M. Emmanuel Hamel attire l'attention de Mme le garde des sceaux, ministre de la justice, sur la demande faite par le président de l'association de psychiatrie et de psychologie légale lors du colloque intitulé " Regards européens sur la protection de l'enfance ", qui s'est déroulé en juin dernier et rapportée à la page 162, deuxième alinéa, du compte rendu de ce colloque que les psychiatres et psychologues puissent avoir accès au dossier pénal des agresseurs sexuels, " ce qui n'est pas le cas lorsque nous sommes des thérapeutes en consultation externe. Cela permettrait de mieux analyser le passage à l'acte d'un condamné et de nous baser sur autre chose que son discours... ". Il lui demande quelle est sa réaction face à cette demande et si elle envisage d'y donner suite pour mieux lutter contre la récidive des agresseurs sexuels.

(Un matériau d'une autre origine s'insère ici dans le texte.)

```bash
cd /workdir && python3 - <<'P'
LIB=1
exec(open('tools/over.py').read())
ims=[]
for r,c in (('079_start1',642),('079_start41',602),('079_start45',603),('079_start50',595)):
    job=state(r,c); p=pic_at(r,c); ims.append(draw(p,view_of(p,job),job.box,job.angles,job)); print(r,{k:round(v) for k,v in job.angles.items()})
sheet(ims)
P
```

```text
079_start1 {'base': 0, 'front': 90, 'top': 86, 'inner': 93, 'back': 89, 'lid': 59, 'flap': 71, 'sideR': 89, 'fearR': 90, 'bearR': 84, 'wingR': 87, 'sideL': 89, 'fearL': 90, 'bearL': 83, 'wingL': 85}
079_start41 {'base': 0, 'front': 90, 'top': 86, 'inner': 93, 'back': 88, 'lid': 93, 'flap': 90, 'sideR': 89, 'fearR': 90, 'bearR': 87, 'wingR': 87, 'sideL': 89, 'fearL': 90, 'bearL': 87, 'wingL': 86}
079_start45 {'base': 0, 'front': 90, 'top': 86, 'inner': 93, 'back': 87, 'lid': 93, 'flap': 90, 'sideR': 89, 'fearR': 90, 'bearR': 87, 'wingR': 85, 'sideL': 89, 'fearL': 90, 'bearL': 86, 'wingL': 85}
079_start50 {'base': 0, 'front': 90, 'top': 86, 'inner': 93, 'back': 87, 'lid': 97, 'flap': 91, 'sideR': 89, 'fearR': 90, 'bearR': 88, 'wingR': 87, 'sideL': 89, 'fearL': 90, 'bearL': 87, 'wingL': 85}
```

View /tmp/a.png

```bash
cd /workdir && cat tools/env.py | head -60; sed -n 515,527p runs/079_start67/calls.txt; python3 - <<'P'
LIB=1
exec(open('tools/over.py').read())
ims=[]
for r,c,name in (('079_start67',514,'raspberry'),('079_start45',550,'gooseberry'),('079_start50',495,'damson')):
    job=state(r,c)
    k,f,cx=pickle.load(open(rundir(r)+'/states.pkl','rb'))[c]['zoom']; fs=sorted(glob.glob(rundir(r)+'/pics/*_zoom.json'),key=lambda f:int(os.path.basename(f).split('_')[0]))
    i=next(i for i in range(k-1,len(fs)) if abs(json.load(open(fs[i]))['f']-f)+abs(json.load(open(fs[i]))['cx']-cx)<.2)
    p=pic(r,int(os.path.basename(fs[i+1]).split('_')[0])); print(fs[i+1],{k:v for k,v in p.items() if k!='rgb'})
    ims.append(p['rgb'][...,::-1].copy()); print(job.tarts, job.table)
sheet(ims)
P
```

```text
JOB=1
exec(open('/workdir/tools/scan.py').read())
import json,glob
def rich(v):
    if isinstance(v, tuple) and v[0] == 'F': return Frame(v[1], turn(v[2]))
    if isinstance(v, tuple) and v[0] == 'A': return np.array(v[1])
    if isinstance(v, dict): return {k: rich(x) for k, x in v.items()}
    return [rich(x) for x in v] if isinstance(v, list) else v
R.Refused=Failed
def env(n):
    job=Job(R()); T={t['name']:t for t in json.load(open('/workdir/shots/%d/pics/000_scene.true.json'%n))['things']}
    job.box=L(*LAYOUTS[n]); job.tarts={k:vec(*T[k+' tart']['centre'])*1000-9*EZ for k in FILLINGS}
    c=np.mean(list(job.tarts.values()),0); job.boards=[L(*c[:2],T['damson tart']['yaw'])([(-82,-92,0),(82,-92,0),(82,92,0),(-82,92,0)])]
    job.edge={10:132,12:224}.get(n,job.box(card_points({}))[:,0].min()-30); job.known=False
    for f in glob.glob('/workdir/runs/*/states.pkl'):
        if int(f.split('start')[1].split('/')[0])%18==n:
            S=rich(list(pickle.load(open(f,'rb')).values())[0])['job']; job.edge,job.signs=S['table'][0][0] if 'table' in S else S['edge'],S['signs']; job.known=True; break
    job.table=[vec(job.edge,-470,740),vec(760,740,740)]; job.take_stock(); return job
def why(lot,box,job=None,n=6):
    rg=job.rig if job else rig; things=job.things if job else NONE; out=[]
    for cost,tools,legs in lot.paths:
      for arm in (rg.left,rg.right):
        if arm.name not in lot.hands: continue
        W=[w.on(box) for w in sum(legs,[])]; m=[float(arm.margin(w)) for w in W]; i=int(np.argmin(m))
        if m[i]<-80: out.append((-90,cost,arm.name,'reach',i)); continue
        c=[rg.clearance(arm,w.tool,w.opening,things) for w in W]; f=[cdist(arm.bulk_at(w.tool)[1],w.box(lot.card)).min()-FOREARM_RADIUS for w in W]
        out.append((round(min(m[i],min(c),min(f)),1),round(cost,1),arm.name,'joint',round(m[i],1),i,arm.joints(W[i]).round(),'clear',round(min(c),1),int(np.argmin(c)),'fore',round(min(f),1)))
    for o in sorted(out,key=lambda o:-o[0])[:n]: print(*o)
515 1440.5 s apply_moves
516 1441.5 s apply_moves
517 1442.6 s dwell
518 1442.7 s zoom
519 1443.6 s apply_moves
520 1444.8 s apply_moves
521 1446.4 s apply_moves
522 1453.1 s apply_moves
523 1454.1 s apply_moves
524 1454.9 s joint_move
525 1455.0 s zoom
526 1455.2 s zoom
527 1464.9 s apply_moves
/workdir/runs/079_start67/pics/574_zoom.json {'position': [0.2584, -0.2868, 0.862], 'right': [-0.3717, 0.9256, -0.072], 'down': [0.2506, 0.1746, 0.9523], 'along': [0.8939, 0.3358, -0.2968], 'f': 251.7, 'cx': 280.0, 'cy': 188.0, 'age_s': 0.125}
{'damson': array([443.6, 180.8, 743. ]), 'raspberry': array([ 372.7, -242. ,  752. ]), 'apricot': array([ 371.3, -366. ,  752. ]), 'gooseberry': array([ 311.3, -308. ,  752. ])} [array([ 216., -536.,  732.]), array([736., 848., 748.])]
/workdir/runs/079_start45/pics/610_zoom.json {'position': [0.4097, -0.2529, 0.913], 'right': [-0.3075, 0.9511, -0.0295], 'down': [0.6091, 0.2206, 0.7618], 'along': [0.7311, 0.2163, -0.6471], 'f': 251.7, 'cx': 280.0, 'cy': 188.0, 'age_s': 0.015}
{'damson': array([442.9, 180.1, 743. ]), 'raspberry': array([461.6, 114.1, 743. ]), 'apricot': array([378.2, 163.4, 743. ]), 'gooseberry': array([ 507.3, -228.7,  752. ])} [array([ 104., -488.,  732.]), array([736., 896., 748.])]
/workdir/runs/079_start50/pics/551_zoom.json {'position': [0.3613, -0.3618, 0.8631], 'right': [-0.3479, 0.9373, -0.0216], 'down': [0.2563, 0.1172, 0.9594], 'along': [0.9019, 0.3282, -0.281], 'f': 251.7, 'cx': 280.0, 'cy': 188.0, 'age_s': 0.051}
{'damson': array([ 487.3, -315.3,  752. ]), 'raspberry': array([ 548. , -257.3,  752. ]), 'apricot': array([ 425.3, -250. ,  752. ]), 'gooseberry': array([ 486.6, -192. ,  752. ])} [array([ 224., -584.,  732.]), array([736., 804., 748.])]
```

Réponse du ministère : Justice

publiée dans le JO Sénat du 02/04/1998 - page 1066

Réponse. - Le garde des sceaux, ministre de la justice, a l'honneur de faire connaître à l'honorable parlementaire qu'elle partage pleinement les préoccupations des psychiatres et psychologues et est consciente de l'intérêt pour eux d'obtenir, lorsqu'ils interviennent en consultation externe pour des personnes par ailleurs condamnées pour des infractions sexuelles, les éléments du dossier pénal susceptibles de les éclairer objectivement sur les conditions ayant présidé au passage à l'acte de leur patient. C'est pourquoi il a été initialement prévu dans le projet de loi relatif à la prévention et à la répression des infractions sexuelles ainsi qu'à la protection des mineurs que le médecin traitant intervenant dans le cadre de la mesure de suivi socio-judiciaire pourra se faire communiquer par le magistrat les expertises réalisées au cours de l'instruction de l'affaire pénale, ainsi que celles réalisées tout au long de la détention subie par le condamné. Les dispositions de l'article L. 355-33 du code de la santé publique instituant cette communication ont ensuite été complétées au cours des débats parlementaires et avec l'avis favorable du Gouvernement, afin de permettre aux praticiens d'obtenir également d'autres pièces judiciaires. Quant à la connaissance des éléments de l'affaire par les thérapeutes intervenant hors de tout mandat judiciaire, elle est possible par l'intermédiaire de la remise de la copie de l'ensemble des pièces du dossier pénal par le procureur de la République directement au condamné, à charge pour celui-ci de les communiquer, s'il le désire, à son médecin traitant. Cette solution, qui présente tous les avantages de la souplesse, est aussi plus conforme à l'esprit et à la nature du colloque singulier entre le médecin et son patient, dans lequel l'autorité judiciaire ne doit pas interférer si ce n'est avec l'assentiment et la parfaite conscience de ce dernier.